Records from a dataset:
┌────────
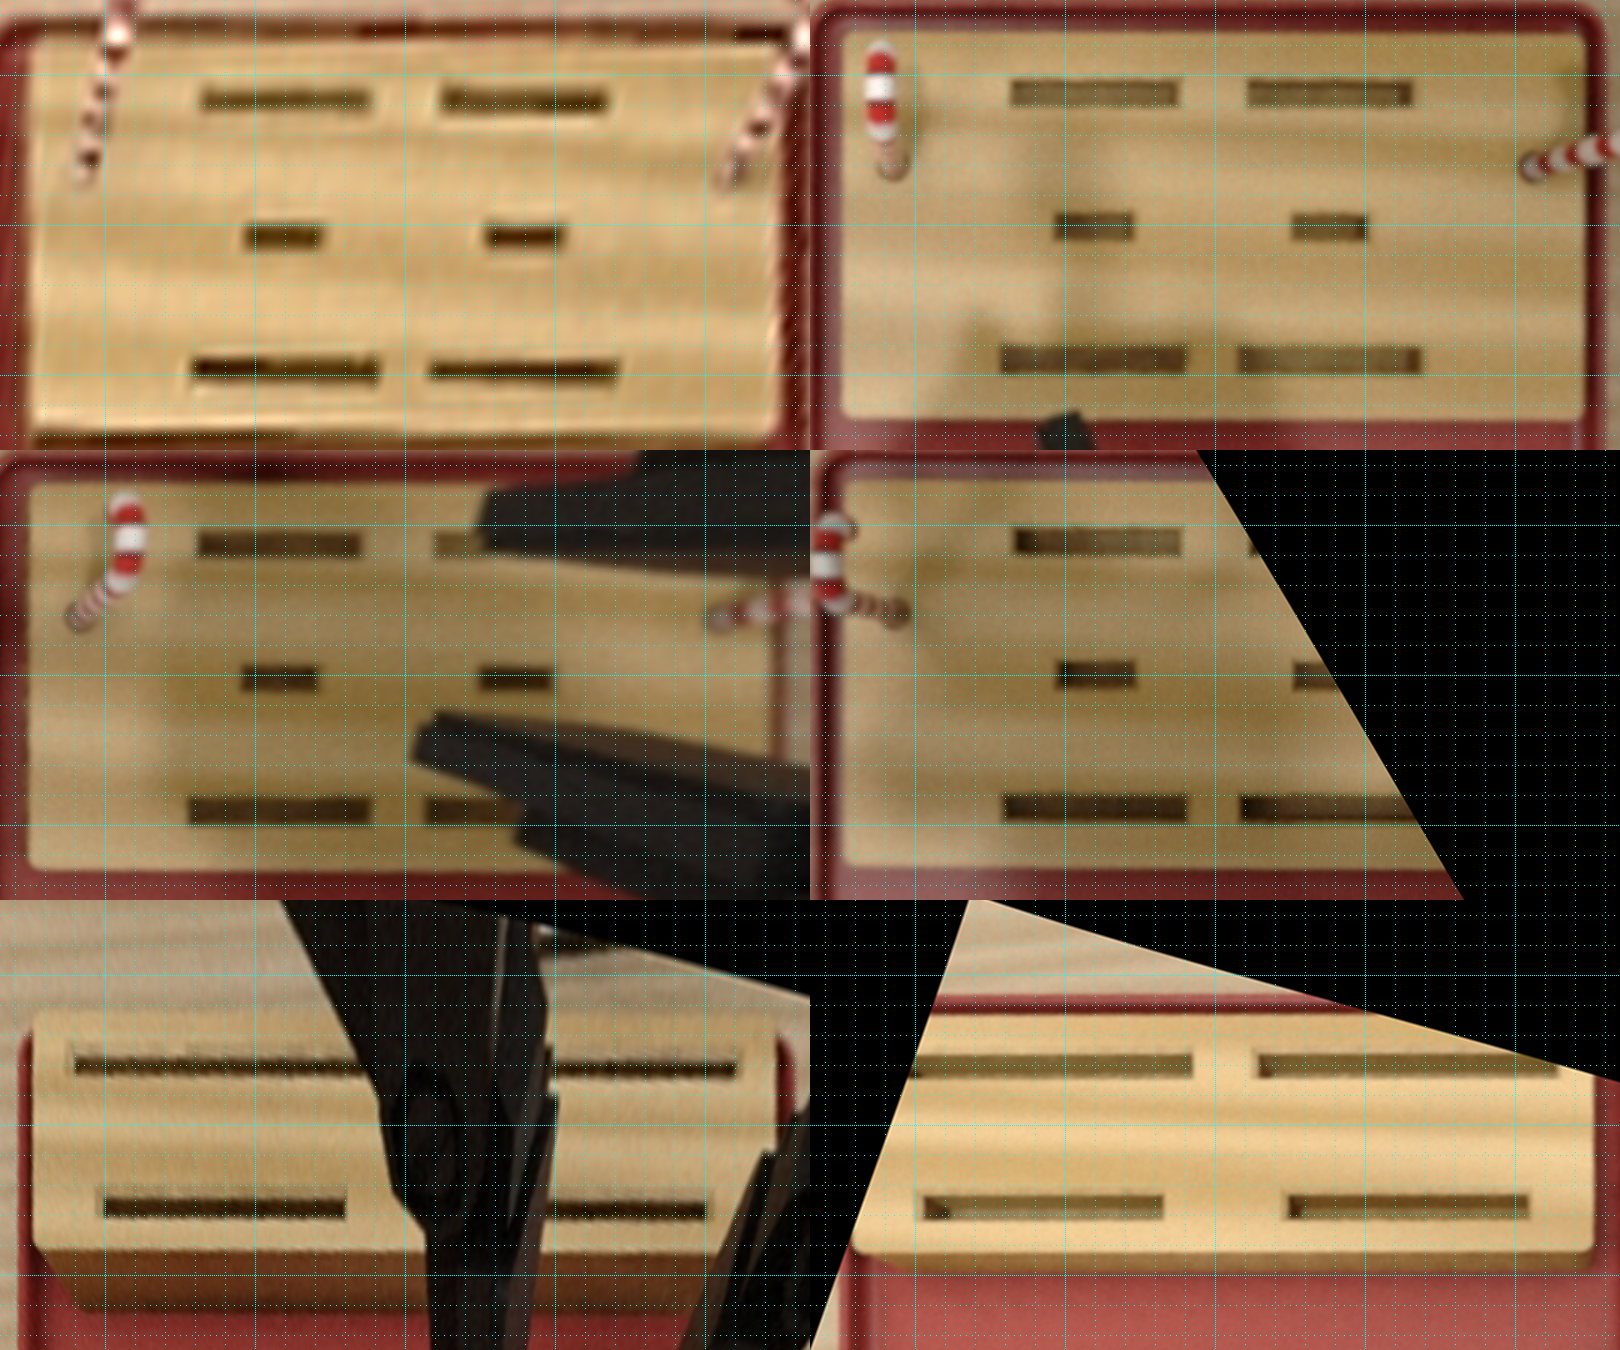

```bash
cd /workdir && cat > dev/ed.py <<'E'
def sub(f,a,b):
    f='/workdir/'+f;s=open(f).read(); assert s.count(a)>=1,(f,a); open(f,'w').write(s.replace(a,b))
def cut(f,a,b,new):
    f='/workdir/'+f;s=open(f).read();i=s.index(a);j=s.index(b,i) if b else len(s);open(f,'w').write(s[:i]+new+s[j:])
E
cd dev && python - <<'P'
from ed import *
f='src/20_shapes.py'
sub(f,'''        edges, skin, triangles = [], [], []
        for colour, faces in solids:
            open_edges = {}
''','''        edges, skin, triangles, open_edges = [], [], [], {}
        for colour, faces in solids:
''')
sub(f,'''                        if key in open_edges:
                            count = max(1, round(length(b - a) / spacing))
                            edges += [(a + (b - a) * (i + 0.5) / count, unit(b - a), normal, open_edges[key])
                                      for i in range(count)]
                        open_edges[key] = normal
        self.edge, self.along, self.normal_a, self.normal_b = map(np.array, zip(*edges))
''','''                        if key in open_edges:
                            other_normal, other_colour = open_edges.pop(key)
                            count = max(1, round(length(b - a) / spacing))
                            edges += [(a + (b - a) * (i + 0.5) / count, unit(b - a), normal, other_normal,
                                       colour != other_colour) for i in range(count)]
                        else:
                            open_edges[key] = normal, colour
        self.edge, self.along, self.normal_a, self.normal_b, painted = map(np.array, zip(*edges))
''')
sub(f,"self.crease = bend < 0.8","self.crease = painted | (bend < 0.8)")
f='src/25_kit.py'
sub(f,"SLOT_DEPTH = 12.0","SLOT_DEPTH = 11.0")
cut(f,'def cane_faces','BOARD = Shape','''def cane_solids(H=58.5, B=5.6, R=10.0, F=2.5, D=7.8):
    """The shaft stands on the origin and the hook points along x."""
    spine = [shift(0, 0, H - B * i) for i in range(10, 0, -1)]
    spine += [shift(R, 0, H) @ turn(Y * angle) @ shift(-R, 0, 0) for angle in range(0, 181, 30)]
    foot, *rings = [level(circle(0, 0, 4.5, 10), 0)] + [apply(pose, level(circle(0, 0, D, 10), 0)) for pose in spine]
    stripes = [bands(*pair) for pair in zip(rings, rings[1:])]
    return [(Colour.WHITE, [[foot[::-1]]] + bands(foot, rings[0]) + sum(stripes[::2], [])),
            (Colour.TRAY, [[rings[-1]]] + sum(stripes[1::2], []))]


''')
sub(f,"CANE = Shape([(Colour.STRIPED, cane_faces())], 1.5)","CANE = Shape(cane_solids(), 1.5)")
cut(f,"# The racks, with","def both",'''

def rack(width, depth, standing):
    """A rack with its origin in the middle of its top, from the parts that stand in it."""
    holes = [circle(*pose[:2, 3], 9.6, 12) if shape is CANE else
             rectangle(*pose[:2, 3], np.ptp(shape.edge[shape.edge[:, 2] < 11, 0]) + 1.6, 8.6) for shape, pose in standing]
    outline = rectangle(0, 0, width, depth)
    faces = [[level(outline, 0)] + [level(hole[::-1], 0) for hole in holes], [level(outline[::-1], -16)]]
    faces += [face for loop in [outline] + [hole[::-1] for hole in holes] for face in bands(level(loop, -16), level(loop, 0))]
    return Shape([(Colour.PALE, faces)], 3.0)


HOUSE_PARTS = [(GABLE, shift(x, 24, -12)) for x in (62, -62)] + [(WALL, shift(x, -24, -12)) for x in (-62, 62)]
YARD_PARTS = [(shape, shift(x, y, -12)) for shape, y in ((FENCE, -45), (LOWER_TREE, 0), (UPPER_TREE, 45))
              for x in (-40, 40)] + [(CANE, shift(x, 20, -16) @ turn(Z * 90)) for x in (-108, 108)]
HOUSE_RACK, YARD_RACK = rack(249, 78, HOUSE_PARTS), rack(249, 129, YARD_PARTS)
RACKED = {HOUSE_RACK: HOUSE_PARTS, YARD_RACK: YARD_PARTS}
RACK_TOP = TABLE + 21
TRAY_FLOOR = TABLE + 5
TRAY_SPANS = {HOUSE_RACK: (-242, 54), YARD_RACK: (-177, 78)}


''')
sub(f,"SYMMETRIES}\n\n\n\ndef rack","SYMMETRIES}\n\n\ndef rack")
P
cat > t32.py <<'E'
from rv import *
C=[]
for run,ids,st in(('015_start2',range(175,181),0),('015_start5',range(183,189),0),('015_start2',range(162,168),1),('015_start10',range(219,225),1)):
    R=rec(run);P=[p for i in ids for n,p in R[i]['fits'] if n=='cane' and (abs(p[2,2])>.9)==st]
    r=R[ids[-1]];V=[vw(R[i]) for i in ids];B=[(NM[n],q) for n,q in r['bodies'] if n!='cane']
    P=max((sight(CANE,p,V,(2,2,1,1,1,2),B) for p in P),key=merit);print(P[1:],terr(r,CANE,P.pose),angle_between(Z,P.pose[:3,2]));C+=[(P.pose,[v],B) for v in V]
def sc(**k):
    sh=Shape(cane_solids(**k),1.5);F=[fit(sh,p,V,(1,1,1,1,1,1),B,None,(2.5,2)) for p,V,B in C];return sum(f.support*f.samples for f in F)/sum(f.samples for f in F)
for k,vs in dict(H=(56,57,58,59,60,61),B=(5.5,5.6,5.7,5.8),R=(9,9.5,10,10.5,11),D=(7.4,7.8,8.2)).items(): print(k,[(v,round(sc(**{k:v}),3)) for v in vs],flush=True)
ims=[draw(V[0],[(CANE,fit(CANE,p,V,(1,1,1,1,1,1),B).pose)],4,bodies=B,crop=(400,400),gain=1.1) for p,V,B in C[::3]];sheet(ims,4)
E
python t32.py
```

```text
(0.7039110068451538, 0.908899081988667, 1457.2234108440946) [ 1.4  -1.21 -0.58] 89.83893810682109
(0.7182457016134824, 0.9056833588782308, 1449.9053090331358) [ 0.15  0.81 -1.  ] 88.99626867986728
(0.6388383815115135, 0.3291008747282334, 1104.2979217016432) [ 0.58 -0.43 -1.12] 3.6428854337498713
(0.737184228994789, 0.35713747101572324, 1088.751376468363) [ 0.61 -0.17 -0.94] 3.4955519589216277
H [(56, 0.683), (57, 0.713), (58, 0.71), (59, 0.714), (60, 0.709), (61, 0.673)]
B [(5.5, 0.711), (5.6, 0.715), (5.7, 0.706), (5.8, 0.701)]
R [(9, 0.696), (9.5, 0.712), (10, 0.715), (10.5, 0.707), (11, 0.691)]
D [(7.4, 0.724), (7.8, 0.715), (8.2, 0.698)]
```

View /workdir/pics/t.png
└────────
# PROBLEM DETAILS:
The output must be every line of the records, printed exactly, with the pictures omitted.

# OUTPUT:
```bash
cd /workdir && cat > dev/ed.py <<'E'
def sub(f,a,b):
    f='/workdir/'+f;s=open(f).read(); assert s.count(a)>=1,(f,a); open(f,'w').write(s.replace(a,b))
def cut(f,a,b,new):
    f='/workdir/'+f;s=open(f).read();i=s.index(a);j=s.index(b,i) if b else len(s);open(f,'w').write(s[:i]+new+s[j:])
E
cd dev && python - <<'P'
from ed import *
f='src/20_shapes.py'
sub(f,'''        edges, skin, triangles = [], [], []
        for colour, faces in solids:
            open_edges = {}
''','''        edges, skin, triangles, open_edges = [], [], [], {}
        for colour, faces in solids:
''')
sub(f,'''                        if key in open_edges:
                            count = max(1, round(length(b - a) / spacing))
                            edges += [(a + (b - a) * (i + 0.5) / count, unit(b - a), normal, open_edges[key])
                                      for i in range(count)]
                        open_edges[key] = normal
        self.edge, self.along, self.normal_a, self.normal_b = map(np.array, zip(*edges))
''','''                        if key in open_edges:
                            other_normal, other_colour = open_edges.pop(key)
                            count = max(1, round(length(b - a) / spacing))
                            edges += [(a + (b - a) * (i + 0.5) / count, unit(b - a), normal, other_normal,
                                       colour != other_colour) for i in range(count)]
                        else:
                            open_edges[key] = normal, colour
        self.edge, self.along, self.normal_a, self.normal_b, painted = map(np.array, zip(*edges))
''')
sub(f,"self.crease = bend < 0.8","self.crease = painted | (bend < 0.8)")
f='src/25_kit.py'
sub(f,"SLOT_DEPTH = 12.0","SLOT_DEPTH = 11.0")
cut(f,'def cane_faces','BOARD = Shape','''def cane_solids(H=58.5, B=5.6, R=10.0, F=2.5, D=7.8):
    """The shaft stands on the origin and the hook points along x."""
    spine = [shift(0, 0, H - B * i) for i in range(10, 0, -1)]
    spine += [shift(R, 0, H) @ turn(Y * angle) @ shift(-R, 0, 0) for angle in range(0, 181, 30)]
    foot, *rings = [level(circle(0, 0, 4.5, 10), 0)] + [apply(pose, level(circle(0, 0, D, 10), 0)) for pose in spine]
    stripes = [bands(*pair) for pair in zip(rings, rings[1:])]
    return [(Colour.WHITE, [[foot[::-1]]] + bands(foot, rings[0]) + sum(stripes[::2], [])),
            (Colour.TRAY, [[rings[-1]]] + sum(stripes[1::2], []))]


''')
sub(f,"CANE = Shape([(Colour.STRIPED, cane_faces())], 1.5)","CANE = Shape(cane_solids(), 1.5)")
cut(f,"# The racks, with","def both",'''

def rack(width, depth, standing):
    """A rack with its origin in the middle of its top, from the parts that stand in it."""
    holes = [circle(*pose[:2, 3], 9.6, 12) if shape is CANE else
             rectangle(*pose[:2, 3], np.ptp(shape.edge[shape.edge[:, 2] < 11, 0]) + 1.6, 8.6) for shape, pose in standing]
    outline = rectangle(0, 0, width, depth)
    faces = [[level(outline, 0)] + [level(hole[::-1], 0) for hole in holes], [level(outline[::-1], -16)]]
    faces += [face for loop in [outline] + [hole[::-1] for hole in holes] for face in bands(level(loop, -16), level(loop, 0))]
    return Shape([(Colour.PALE, faces)], 3.0)


HOUSE_PARTS = [(GABLE, shift(x, 24, -12)) for x in (62, -62)] + [(WALL, shift(x, -24, -12)) for x in (-62, 62)]
YARD_PARTS = [(shape, shift(x, y, -12)) for shape, y in ((FENCE, -45), (LOWER_TREE, 0), (UPPER_TREE, 45))
              for x in (-40, 40)] + [(CANE, shift(x, 20, -16) @ turn(Z * 90)) for x in (-108, 108)]
HOUSE_RACK, YARD_RACK = rack(249, 78, HOUSE_PARTS), rack(249, 129, YARD_PARTS)
RACKED = {HOUSE_RACK: HOUSE_PARTS, YARD_RACK: YARD_PARTS}
RACK_TOP = TABLE + 21
TRAY_FLOOR = TABLE + 5
TRAY_SPANS = {HOUSE_RACK: (-242, 54), YARD_RACK: (-177, 78)}


''')
sub(f,"SYMMETRIES}\n\n\n\ndef rack","SYMMETRIES}\n\n\ndef rack")
P
cat > t32.py <<'E'
from rv import *
C=[]
for run,ids,st in(('015_start2',range(175,181),0),('015_start5',range(183,189),0),('015_start2',range(162,168),1),('015_start10',range(219,225),1)):
    R=rec(run);P=[p for i in ids for n,p in R[i]['fits'] if n=='cane' and (abs(p[2,2])>.9)==st]
    r=R[ids[-1]];V=[vw(R[i]) for i in ids];B=[(NM[n],q) for n,q in r['bodies'] if n!='cane']
    P=max((sight(CANE,p,V,(2,2,1,1,1,2),B) for p in P),key=merit);print(P[1:],terr(r,CANE,P.pose),angle_between(Z,P.pose[:3,2]));C+=[(P.pose,[v],B) for v in V]
def sc(**k):
    sh=Shape(cane_solids(**k),1.5);F=[fit(sh,p,V,(1,1,1,1,1,1),B,None,(2.5,2)) for p,V,B in C];return sum(f.support*f.samples for f in F)/sum(f.samples for f in F)
for k,vs in dict(H=(56,57,58,59,60,61),B=(5.5,5.6,5.7,5.8),R=(9,9.5,10,10.5,11),D=(7.4,7.8,8.2)).items(): print(k,[(v,round(sc(**{k:v}),3)) for v in vs],flush=True)
ims=[draw(V[0],[(CANE,fit(CANE,p,V,(1,1,1,1,1,1),B).pose)],4,bodies=B,crop=(400,400),gain=1.1) for p,V,B in C[::3]];sheet(ims,4)
E
python t32.py
```

```text
(0.7039110068451538, 0.908899081988667, 1457.2234108440946) [ 1.4  -1.21 -0.58] 89.83893810682109
(0.7182457016134824, 0.9056833588782308, 1449.9053090331358) [ 0.15  0.81 -1.  ] 88.99626867986728
(0.6388383815115135, 0.3291008747282334, 1104.2979217016432) [ 0.58 -0.43 -1.12] 3.6428854337498713
(0.737184228994789, 0.35713747101572324, 1088.751376468363) [ 0.61 -0.17 -0.94] 3.4955519589216277
H [(56, 0.683), (57, 0.713), (58, 0.71), (59, 0.714), (60, 0.709), (61, 0.673)]
B [(5.5, 0.711), (5.6, 0.715), (5.7, 0.706), (5.8, 0.701)]
R [(9, 0.696), (9.5, 0.712), (10, 0.715), (10.5, 0.707), (11, 0.691)]
D [(7.4, 0.724), (7.8, 0.715), (8.2, 0.698)]
```

View /workdir/pics/t.png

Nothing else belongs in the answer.